К тому же я верю давно в страшную силу искусства, силу, не поддающуюся никаким измерениям и все же могучую, ни с чем не сравнимую силу. Вечность этих Джиоконд и Инфант, где каждый находит свое смутное, не осознанное и волнующее, и художник, умерший много веков назад, силой своего искусства воспитывает людей до сих пор, что может быть завидней такой силы и какое счастье может ощущать тот, кто положил свой камень в это вечное здание. Я никого ни с кем не сравниваю, я снимаю понятие масштабов.
И как бы ни была грандиозна сила другого поэта – она не заставит меня замолчать. Пусть в тысячу раз слабее выражено виденное мной – это впервые сказано. Я счастлив оттого, что я понимаю, ощущаю, как писалась эта картина, я понимаю волнение художника и завидую ему, понимаю его душу, понимаю, как он говорил с жизнью и как жизнь говорила с ним. И больше того: я глубоко убежден, что искусство – это бессмертие жизни. Что то, чего не коснулось искусство, – умрет рано или поздно.
Может быть, Вам смешно читать эти наивные строки. Я ничего не понимаю в теоретической стороне дела. Я просто объясняю Вам – почему я пишу стихи. Притом я уже ничего не могу с собой сделать – то, что заставляет брать карандаш и бумагу, – сильнее меня.
Притом я смею надеяться, что все, написанное мной – меньше всего литература.
Я пишу и не вижу конца всему тому, что мне хочется сказать и рассказать Вам. Вижу у себя тысячи недостатков, кроме указанных Вами, но все же написанное мною – стихи, и общение с жизнью на этой дороге – оправдано.
Вы говорите много верного, но кое в чем я не могу согласиться с Вами. И прежде всего – о зачеркивании прошлого, Ваших прошлых работ. Этот мотив переполняет Ваши последние сборники, и стало быть, я знал это и раньше Вашего письма. Не чересчур ли жестоко это отречение? Я понимаю, что строгий мастер растет и живет, отрицая и уничтожая самого себя, но я помню, знаю и другое. Ведь я знаю людей, которые жили; выжили благодаря вашим стихам, благодаря тому ощущению мира, которое сообщалось Вашими стихами – именно теми, которые предают сейчас сожжению. Думали ли Вы об этом когда-нибудь? О людях, которые остались людьми только потому, что с ними были Ваши слова, Ваши рисунки и мысли? Что стихи читались, как молитвы. Не в том дело, что «ученики» брошены, стихи-то ведь живут и без Вас. К тому же это вовсе и не ученики. Но была же в стихах этих такая жизнь и сила, которая, повторяю, людей сохранила людьми.

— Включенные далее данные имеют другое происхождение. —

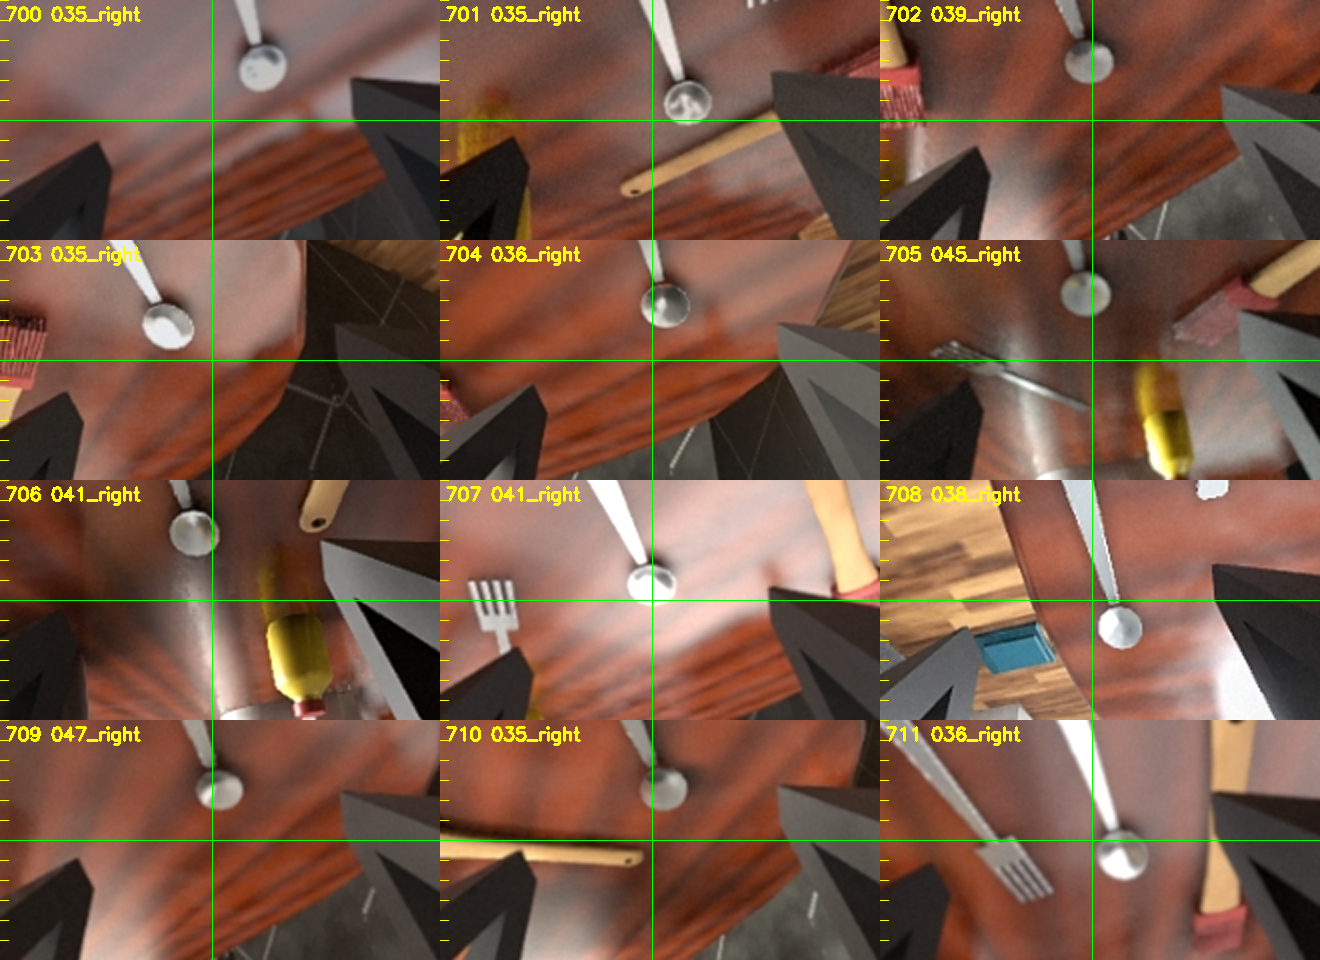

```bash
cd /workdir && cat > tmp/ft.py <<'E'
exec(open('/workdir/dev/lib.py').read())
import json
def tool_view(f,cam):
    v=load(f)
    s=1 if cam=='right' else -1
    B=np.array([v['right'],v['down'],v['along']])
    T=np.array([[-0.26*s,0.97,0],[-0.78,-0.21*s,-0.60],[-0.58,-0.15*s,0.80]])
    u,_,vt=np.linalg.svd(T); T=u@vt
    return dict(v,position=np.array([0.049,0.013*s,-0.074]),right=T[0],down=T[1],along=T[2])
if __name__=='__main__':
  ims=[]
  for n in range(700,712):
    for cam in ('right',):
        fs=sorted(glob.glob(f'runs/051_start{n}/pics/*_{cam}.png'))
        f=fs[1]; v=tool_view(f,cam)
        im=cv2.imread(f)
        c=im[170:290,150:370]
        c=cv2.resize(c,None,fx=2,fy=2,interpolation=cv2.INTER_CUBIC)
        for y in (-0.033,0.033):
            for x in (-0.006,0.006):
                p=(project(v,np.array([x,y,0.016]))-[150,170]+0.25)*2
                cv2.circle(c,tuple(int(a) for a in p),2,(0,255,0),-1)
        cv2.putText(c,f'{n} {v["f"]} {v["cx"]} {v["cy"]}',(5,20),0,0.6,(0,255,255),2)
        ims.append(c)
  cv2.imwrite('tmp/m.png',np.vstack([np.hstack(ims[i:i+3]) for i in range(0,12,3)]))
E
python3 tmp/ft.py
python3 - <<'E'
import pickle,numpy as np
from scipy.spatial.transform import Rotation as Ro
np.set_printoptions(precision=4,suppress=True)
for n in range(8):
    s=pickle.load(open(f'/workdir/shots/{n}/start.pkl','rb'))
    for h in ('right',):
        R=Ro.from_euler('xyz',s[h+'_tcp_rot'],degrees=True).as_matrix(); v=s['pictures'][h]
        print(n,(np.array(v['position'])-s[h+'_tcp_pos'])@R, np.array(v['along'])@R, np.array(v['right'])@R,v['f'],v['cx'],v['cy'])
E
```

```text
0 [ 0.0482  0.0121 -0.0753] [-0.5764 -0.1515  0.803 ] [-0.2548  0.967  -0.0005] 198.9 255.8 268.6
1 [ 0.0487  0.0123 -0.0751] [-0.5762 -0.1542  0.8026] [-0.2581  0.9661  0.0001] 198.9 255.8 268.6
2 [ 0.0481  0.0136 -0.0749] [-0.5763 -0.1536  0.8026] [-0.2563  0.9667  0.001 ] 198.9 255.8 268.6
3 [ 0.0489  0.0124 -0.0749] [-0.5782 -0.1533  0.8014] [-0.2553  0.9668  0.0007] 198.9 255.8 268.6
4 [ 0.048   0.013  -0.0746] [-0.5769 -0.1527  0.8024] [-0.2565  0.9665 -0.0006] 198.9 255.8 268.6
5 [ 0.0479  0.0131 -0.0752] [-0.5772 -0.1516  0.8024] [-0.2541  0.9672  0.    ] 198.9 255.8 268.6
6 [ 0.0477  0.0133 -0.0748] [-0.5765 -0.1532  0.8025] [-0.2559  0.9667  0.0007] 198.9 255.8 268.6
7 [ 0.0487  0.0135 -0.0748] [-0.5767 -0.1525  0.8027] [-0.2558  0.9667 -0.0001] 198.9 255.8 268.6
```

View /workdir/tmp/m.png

Второй вопрос – это ассонирующая рифма. Тут, мне кажется, Вы неправы – ибо рифма ведь это не только крепь и замок стиха, не только главное орудие, ключ благозвучия. Она – и главное ее значение в этом – инструмент поисков сравнений, метафор, мыслей; оборотов речи, образов – мощный магнит, который высовывается в темноту, и мимо него пролетает вся вселенная, оставляя в стихотворении ничтожную часть примеряемого. Она – инструмент выбора, орудие поэтической мысли, орудие познания мира, крючок невода – стихотворения, и нет, мне кажется, надобности во имя только благозвучия отсекать заранее часть невода. Добыча будет беднее.